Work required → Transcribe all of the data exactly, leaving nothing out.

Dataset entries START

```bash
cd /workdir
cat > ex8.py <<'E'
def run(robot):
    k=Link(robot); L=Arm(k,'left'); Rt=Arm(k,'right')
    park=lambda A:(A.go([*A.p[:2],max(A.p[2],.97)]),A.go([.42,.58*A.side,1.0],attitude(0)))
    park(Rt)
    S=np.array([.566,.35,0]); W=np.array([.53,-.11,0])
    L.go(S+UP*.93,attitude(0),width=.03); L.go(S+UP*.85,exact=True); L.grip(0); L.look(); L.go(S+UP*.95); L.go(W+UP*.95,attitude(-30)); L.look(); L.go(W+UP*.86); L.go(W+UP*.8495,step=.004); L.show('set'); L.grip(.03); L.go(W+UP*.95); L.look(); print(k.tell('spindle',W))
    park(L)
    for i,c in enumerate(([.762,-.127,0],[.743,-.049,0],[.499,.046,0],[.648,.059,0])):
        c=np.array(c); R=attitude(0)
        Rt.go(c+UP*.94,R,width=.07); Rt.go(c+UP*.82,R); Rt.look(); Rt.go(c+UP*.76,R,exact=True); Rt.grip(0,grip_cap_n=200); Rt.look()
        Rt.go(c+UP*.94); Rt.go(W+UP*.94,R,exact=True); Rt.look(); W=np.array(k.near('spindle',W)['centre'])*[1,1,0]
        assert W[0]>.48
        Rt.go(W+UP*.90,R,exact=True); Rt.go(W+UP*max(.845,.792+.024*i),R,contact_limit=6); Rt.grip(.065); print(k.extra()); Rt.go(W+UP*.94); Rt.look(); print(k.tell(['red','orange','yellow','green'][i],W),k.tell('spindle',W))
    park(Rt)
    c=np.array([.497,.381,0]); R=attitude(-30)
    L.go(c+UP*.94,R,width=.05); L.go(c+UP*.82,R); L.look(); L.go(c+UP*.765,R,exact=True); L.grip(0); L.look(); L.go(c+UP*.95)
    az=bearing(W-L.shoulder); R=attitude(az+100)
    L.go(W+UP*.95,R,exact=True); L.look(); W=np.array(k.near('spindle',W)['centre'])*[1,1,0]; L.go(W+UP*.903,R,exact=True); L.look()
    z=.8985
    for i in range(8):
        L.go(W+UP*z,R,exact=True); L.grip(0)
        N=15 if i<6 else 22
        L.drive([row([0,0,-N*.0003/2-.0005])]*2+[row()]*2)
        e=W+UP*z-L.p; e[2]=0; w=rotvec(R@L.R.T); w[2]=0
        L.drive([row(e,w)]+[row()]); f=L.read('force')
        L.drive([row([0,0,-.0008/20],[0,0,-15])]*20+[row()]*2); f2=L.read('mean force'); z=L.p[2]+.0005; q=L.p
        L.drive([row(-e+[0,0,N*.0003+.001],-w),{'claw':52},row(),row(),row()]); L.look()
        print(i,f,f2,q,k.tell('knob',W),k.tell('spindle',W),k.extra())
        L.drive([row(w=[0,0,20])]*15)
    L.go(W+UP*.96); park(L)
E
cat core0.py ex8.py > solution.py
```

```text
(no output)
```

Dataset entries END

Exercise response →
```bash
cd /workdir
cat > ex8.py <<'E'
def run(robot):
    k=Link(robot); L=Arm(k,'left'); Rt=Arm(k,'right')
    park=lambda A:(A.go([*A.p[:2],max(A.p[2],.97)]),A.go([.42,.58*A.side,1.0],attitude(0)))
    park(Rt)
    S=np.array([.566,.35,0]); W=np.array([.53,-.11,0])
    L.go(S+UP*.93,attitude(0),width=.03); L.go(S+UP*.85,exact=True); L.grip(0); L.look(); L.go(S+UP*.95); L.go(W+UP*.95,attitude(-30)); L.look(); L.go(W+UP*.86); L.go(W+UP*.8495,step=.004); L.show('set'); L.grip(.03); L.go(W+UP*.95); L.look(); print(k.tell('spindle',W))
    park(L)
    for i,c in enumerate(([.762,-.127,0],[.743,-.049,0],[.499,.046,0],[.648,.059,0])):
        c=np.array(c); R=attitude(0)
        Rt.go(c+UP*.94,R,width=.07); Rt.go(c+UP*.82,R); Rt.look(); Rt.go(c+UP*.76,R,exact=True); Rt.grip(0,grip_cap_n=200); Rt.look()
        Rt.go(c+UP*.94); Rt.go(W+UP*.94,R,exact=True); Rt.look(); W=np.array(k.near('spindle',W)['centre'])*[1,1,0]
        assert W[0]>.48
        Rt.go(W+UP*.90,R,exact=True); Rt.go(W+UP*max(.845,.792+.024*i),R,contact_limit=6); Rt.grip(.065); print(k.extra()); Rt.go(W+UP*.94); Rt.look(); print(k.tell(['red','orange','yellow','green'][i],W),k.tell('spindle',W))
    park(Rt)
    c=np.array([.497,.381,0]); R=attitude(-30)
    L.go(c+UP*.94,R,width=.05); L.go(c+UP*.82,R); L.look(); L.go(c+UP*.765,R,exact=True); L.grip(0); L.look(); L.go(c+UP*.95)
    az=bearing(W-L.shoulder); R=attitude(az+100)
    L.go(W+UP*.95,R,exact=True); L.look(); W=np.array(k.near('spindle',W)['centre'])*[1,1,0]; L.go(W+UP*.903,R,exact=True); L.look()
    z=.8985
    for i in range(8):
        L.go(W+UP*z,R,exact=True); L.grip(0)
        N=15 if i<6 else 22
        L.drive([row([0,0,-N*.0003/2-.0005])]*2+[row()]*2)
        e=W+UP*z-L.p; e[2]=0; w=rotvec(R@L.R.T); w[2]=0
        L.drive([row(e,w)]+[row()]); f=L.read('force')
        L.drive([row([0,0,-.0008/20],[0,0,-15])]*20+[row()]*2); f2=L.read('mean force'); z=L.p[2]+.0005; q=L.p
        L.drive([row(-e+[0,0,N*.0003+.001],-w),{'claw':52},row(),row(),row()]); L.look()
        print(i,f,f2,q,k.tell('knob',W),k.tell('spindle',W),k.extra())
        L.drive([row(w=[0,0,20])]*15)
    L.go(W+UP*.96); park(L)
E
cat core0.py ex8.py > solution.py
```

```text
(no output)
```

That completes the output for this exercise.